Like MYbank, WeBank has also experienced slower growth of its balance sheet, with total assets increasing by only 9.7% in 2022, compared to an increase of 20.1% in the previous year. However, WeBank has taken a different approach to addressing this challenge. Rather than focusing solely on lending to small and micro enterprises, WeBank has expanded its product offerings to include wealth management and insurance products, which have helped to diversify its revenue streams and mitigate the impact of slower loan growth.
One of WeBank's most innovative products is its "WeSure" platform, which offers consumers a range of insurance products, including travel, health, and pet insurance. This platform leverages Tencent's massive user base to reach a wider audience and has attracted new customers to the bank. In addition, WeBank has also launched a new product called "Wealth Management Connect," which allows customers to invest in wealth management products offered by banks in both mainland China and Hong Kong. This product has been well-received by customers, with over RMB 1 billion (US$156 million) invested in the first month of its launch.
Opportunities for Growth
Despite the challenges facing MYbank and WeBank, there are still opportunities for growth in the digital banking space in China. One of the most significant opportunities is the increasing demand for digital financial services among consumers and small and micro enterprises. As more people in China become comfortable using digital platforms for financial transactions, the need for digital banking services will likely grow.
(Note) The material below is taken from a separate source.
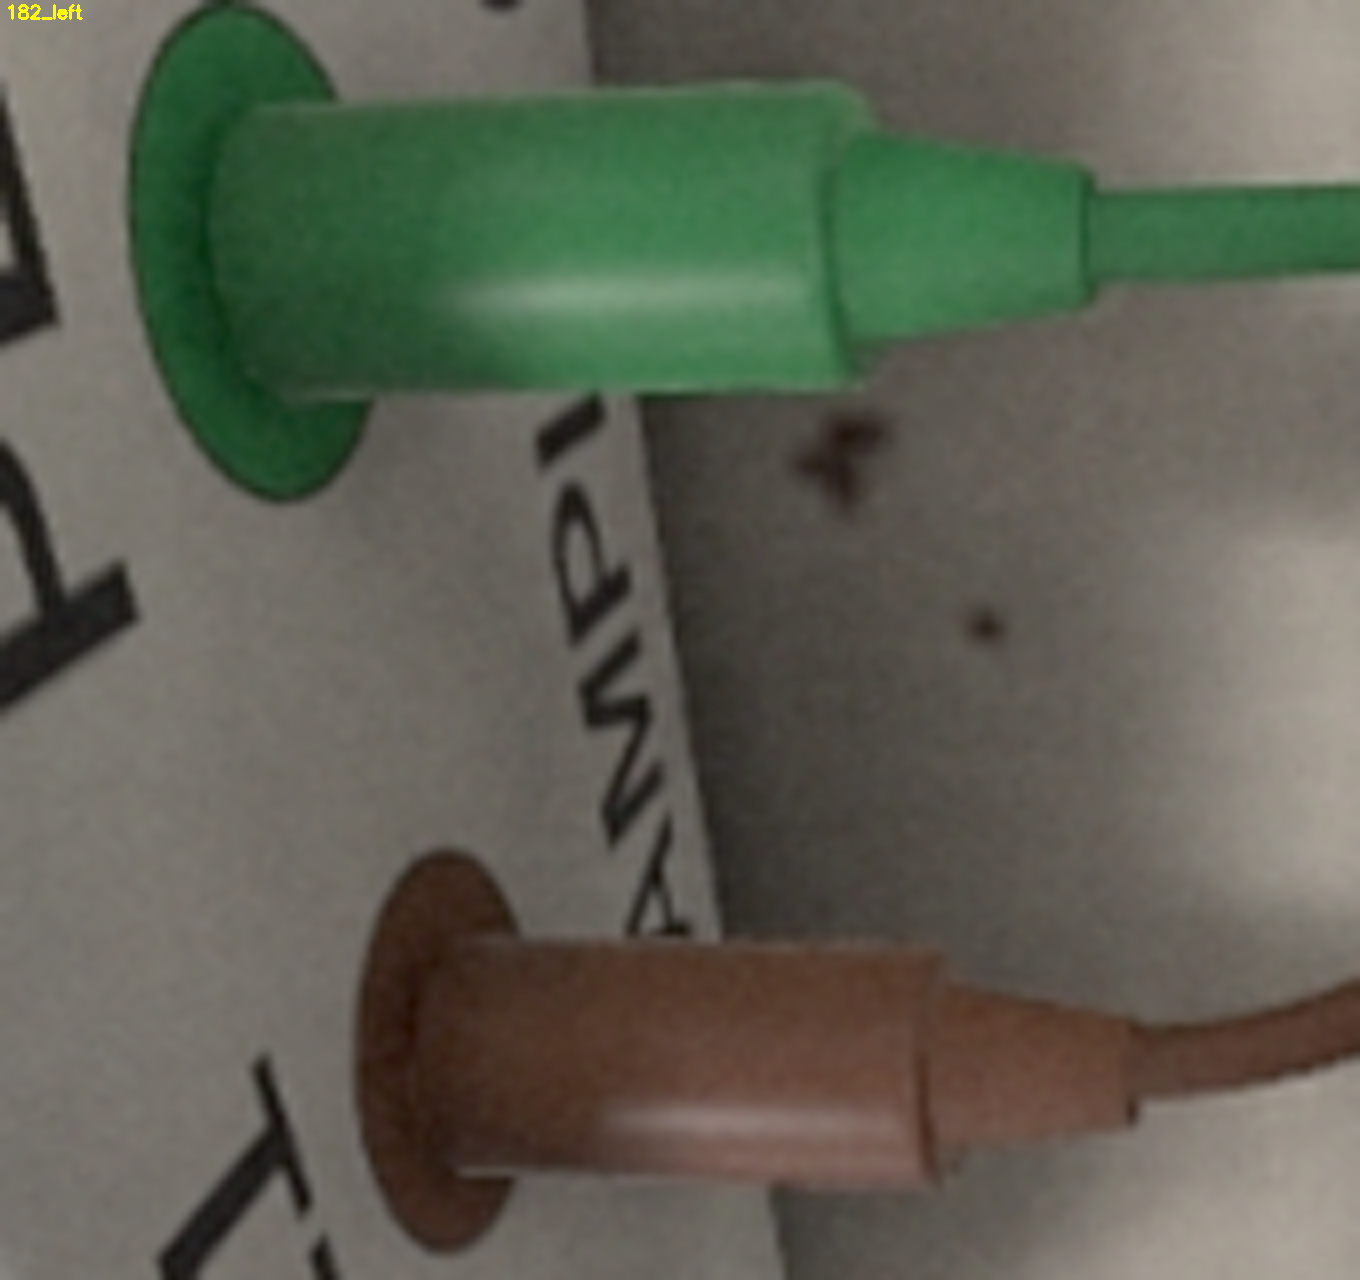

Another opportunity for growth is the increasing focus on financial inclusion in China. Digital banks like MYbank and WeBank have reached underserved populations in China, such as small and micro enterprises and rural residents, who may not have had access to traditional banking services. As the Chinese government continues to promote financial inclusion and support the growth of digital banking, these banks will have more opportunities to expand their reach and serve new customers.